Last Updated on Sunday, 13 November 2022, 7:00 by Denis Chabrol
by GHK Lall
I like to think that there are some things that we can actually decide for ourselves, and then do for ourselves. Clearly, my outlook is either the poorest form of flattery, or the worst kind of self-deception. The British High Commissioner to Guyana took that away from us, and in so doing exposed us for who, how, and what we are. All of Guyana, from President to the lowest citizen are now reduced to dependents, who can’t think for themselves, work out anything among themselves, and look back with pride and self-respect, and then say that we did that on our own, and it is a work of the best wisdom that we can manage. It is our handiwork. The longer President Ali remains mute on this abomination from the UK High Commissioner about voters list, the more he would register as being complicit in what was publicly articulated.
I make my position chandelier clear: the British High Commissioner has no right, no place, no duty to venture where she did. It is appalling and deplorable, to deploy diplomatic diction.
Regarding the British High Commissioner’s foray into the murky, nasty waters of what constitutes an acceptable voters list, to actually pronounce on that much-disputed list, I congratulate Her Excellency for stepping forward to take the baton of diplomatic leadership in Guyana from her sister, cousin Sarah Ann Lynch, the American Ambassador on her way out of Guyana. Clearly, Guyana for all of its claims to modernity, democracy, and national sovereignty needs timely, uninterrupted assistance with its diapers. Things are this bad, as unbelievable as it sounds.
Where is President Ali, when such a visible intrusion occurs, with what is now routine apparent casualness, in the affairs of Guyana? What does the Leader of the Opposition have to say about what the British grand dame arrogated onto herself relative to what passes for a voters list? Does civil society not see anything wrong here? Why go to the trouble of arduous constitutional reform (already lacking authenticity), when others are calling the shots here, bringing their own judgments as what pertains, and what should be?
We flung the door wide open for national elections many times before because we are so wretched in our deliberations, so scornful in our evaluations of truth and trust in one another, and so dogged in not dealing with anything that we may have to offer to each other. The open door has never been closed, and in now walks-indeed, rushes-without any deference to the protocols of etiquette, Her Excellency, the British High Commissioner, to grace us with her Anglo-Saxon perspicacity and sticking a stiff upper lip in Guyana’s business.
As resistant as I am to any such foreign presences in the family matters of Guyana, I can muster some understanding, and look the other way for national elections. But for the deep domestic back and forth, and resolution, of Local Government Elections, I draw a hard, red line. NO! No way! Where does this stop? How long will this go on? If national elections in 2018-20, and now Local Government Elections in 2023 (maybe), then what next?

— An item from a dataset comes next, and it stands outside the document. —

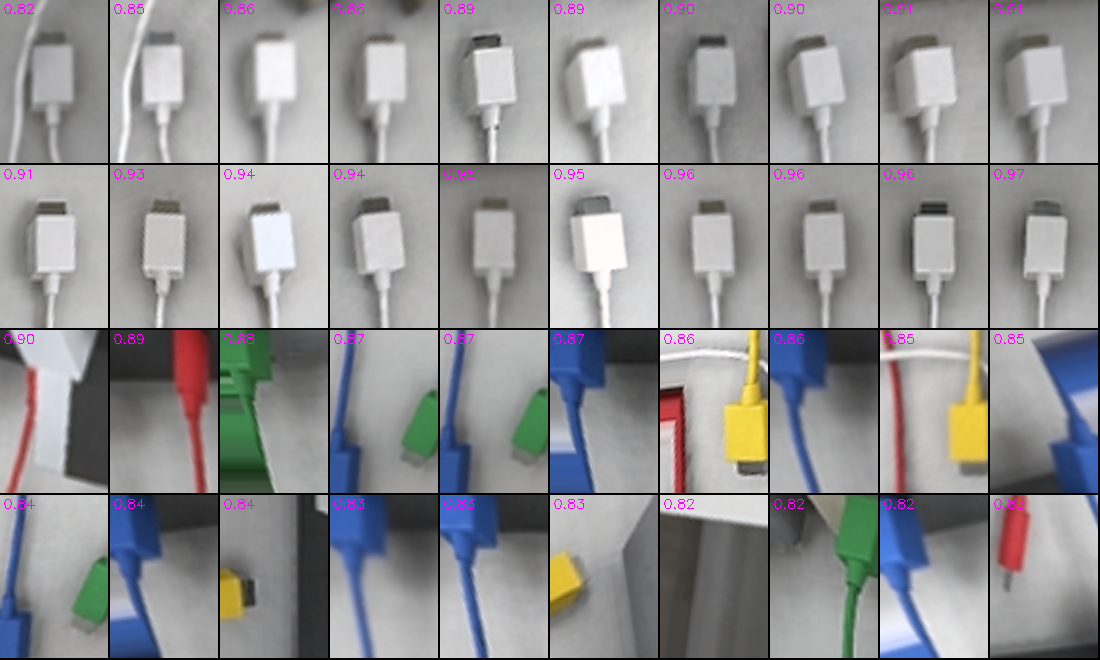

Just the other day, His American Highness, Alistair Routledge, took it upon himself to address the most sensitive issue in Guyana with incomparable boldness, and not a single Guyanese saw anything wrong with what he articulated. It was about what is “right government” for Guyana. Most eerily, that came across to me as an ominous pronouncement of which group, and which leaders, fit the special bill of what is considered to be the “right government” for Guyana. Yet few citizens of this society saw anything wrong, or took umbrage, to that brazen excursion into what is best left to the inhabitants of a sovereign nation. What will His Majesty, Herr Routledge come here and next declare to the satisfaction of all Guyanese (definitely more than half of it)? That we have the ‘right EPA’? That we have the right tax regime that applies to Exxon, and that we would be dead wrong to tamper with that provision?
Thinking of these developments, a rash of other questions flow. Who is to decide that we have a clean list of voters or not, if not us, only us? Who here has given the unspoken clearance for outsiders to feel comfortable to take it upon themselves to dive feetfirst into our business? To delve into any of the domestic differences that wound us and tear us apart? Are we a sovereign nation or not? I assert, I now attest, that we are not. We just can’t be. Not when any and everybody can come here and dictate to us what is “right government”, then what is an acceptable list of voters. There is no value to that throwaway line of with proper “safeguards”, which is assessed for what it is. That is, to put a neat ribbon for balance and the appearance of neutrality, and not going overboard. The next thing we will know is that the High Commissioner will lecture us on ganja laws and traffic ones also.
Without a doubt, the British High Commissioner overstepped her duty, and to the level of detail she took in her hands. In another era, she would be considered to have overstayed her short presence. There! It is public, and every Guyanese is now made aware of what I think and where I stand. Curiously, I am not hearing any offense taken by outraged Guyanese about ‘foreign interference’ and ‘internal meddling’ and ‘domestic destabilizing’ and ‘diplomatic overzealousness.’ It is now clear that this oil has transformed us from people into perversities, where honesty and dignity are concerned. In all seriousness, was Cheddi Jagan that off the reservation, when he railed against those dabbling outsiders, employing the same or other terms? He paid his prices. Ours have just begun, and they are going to be worse than “28 years of darkness.” This is what oil does to Guyanese.